Улыбаюсь, потому что у Ярика это часто. После секса особенно.
– Ладно.
Покинуть ванную не успеваем. Лишь дверь открываем и слышим, как вновь что-то щелкает и затягивает пространство странным стрекочущим шорохом.
– Ярик, – приглушенно окликаю. – Если генератор не пашет, откуда исходит этот шум? Как это работает?
Прежде чем ответить, Градский то ли матерится, то ли какой-то странный звук издает.
– Знаешь же, что могут быть разные фазы. Здесь и наверху.
– Да…
Такой ответ меня устраивает. Он успокаивает.
Только ненадолго.
Ждем, когда эта чертовщина вырубится, а вместо этого в прерывистом шипении динамика появляется чье-то отчетливое учащенное дыхание.
Чье-то дыхание… Чье-то… Чужое… Не наше… Чье-то… Живое…

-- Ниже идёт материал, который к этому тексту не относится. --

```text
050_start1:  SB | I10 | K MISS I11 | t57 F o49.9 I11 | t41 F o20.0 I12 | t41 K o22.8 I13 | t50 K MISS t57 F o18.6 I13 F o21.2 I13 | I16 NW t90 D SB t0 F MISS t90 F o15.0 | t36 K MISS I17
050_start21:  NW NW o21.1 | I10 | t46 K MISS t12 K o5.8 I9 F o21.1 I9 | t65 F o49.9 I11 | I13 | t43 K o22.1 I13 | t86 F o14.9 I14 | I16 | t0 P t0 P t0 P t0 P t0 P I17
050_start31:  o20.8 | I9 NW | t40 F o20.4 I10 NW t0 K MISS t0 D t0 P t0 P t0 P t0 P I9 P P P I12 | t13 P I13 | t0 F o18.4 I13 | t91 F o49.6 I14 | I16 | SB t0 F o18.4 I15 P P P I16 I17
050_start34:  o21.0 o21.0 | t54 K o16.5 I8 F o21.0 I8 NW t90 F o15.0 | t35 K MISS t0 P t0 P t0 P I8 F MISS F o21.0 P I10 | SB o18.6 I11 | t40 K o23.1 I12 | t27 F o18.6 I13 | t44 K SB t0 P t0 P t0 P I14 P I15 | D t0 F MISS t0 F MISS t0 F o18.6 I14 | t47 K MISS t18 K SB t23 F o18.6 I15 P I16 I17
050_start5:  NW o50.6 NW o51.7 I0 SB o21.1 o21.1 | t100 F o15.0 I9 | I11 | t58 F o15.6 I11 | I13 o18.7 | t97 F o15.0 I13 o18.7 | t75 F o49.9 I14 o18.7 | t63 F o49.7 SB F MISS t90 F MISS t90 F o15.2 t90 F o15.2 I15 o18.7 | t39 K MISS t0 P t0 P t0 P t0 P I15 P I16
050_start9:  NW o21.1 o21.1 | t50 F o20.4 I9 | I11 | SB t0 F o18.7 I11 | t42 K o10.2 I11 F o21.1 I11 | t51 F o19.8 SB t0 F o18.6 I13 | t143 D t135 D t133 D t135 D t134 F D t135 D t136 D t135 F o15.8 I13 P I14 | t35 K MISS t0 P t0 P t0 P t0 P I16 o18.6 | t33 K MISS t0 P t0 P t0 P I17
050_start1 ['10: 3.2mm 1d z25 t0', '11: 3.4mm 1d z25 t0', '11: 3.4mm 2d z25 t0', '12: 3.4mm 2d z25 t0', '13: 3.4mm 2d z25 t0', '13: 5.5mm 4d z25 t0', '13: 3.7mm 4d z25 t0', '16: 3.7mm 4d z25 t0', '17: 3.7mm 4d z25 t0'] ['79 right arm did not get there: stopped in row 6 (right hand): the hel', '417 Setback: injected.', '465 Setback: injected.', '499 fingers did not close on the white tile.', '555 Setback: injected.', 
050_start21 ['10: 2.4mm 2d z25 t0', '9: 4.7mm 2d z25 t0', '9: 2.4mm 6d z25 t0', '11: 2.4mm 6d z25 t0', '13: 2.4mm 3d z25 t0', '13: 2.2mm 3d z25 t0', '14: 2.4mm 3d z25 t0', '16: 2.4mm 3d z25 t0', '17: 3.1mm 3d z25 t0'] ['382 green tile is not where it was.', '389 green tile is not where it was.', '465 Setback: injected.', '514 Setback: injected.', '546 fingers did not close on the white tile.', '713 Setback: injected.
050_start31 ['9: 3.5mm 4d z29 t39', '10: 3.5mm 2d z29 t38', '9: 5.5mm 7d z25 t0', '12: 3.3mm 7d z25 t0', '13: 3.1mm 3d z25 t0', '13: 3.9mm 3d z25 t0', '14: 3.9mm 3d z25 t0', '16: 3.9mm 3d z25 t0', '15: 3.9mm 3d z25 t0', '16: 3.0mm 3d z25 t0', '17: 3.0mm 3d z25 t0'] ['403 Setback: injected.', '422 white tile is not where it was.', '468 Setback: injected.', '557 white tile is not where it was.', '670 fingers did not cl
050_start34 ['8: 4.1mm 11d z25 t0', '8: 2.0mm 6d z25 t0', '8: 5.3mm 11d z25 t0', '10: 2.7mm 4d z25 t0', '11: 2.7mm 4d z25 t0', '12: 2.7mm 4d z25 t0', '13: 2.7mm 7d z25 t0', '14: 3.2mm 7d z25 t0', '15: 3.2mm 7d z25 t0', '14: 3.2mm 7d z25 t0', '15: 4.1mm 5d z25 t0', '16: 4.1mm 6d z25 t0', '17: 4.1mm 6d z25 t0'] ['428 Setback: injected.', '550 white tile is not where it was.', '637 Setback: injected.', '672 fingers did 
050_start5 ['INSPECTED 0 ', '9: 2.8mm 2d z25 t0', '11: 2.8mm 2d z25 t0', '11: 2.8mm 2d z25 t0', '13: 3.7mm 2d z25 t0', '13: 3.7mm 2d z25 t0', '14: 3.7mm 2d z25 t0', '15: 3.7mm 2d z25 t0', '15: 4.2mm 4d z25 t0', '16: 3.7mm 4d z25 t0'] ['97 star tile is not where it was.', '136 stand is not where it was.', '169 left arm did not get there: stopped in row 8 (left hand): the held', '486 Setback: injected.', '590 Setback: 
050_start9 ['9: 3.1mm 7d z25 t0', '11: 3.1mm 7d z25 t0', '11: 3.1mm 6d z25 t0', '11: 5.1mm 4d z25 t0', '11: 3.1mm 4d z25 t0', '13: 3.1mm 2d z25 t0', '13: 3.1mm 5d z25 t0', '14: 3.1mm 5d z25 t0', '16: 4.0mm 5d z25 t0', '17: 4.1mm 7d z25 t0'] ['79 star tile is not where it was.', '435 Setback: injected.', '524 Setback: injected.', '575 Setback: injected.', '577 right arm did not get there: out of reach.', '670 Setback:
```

Мое сердце ухает и, рванув по живому, проваливается куда-то вниз. Я ничего не соображаю. Не пытаюсь понять. Захлебываюсь в густом вареве паники, не обладая никакими догадками.
– Боженька… – лишь услышав свой скрипучий голос, осознаю, что открываю рот и говорю.
Я бы сказала, что сердце на месте. Колотится. Я бы сказала, что кроме него, в груди обвал эмоций. Крушатся. Я бы сказала, что тело сотрясает озноб. Я бы… Я бы обязательно вам все это сообщила, если бы ощущала хоть что-нибудь.
Должно быть, какой-то важнейший передатчик к чертям вырубает. Мозг с телом связь утрачивает. Вспомню об этом потом.
– Ярик, это… Что? Что? Мы…
– Мы не одни, Маруся.
Меня прошибает током. Чувствительность возвращается. Нет, никакого определяющего озарения не наступает. Лишь одно понимаю: говорить больше нельзя.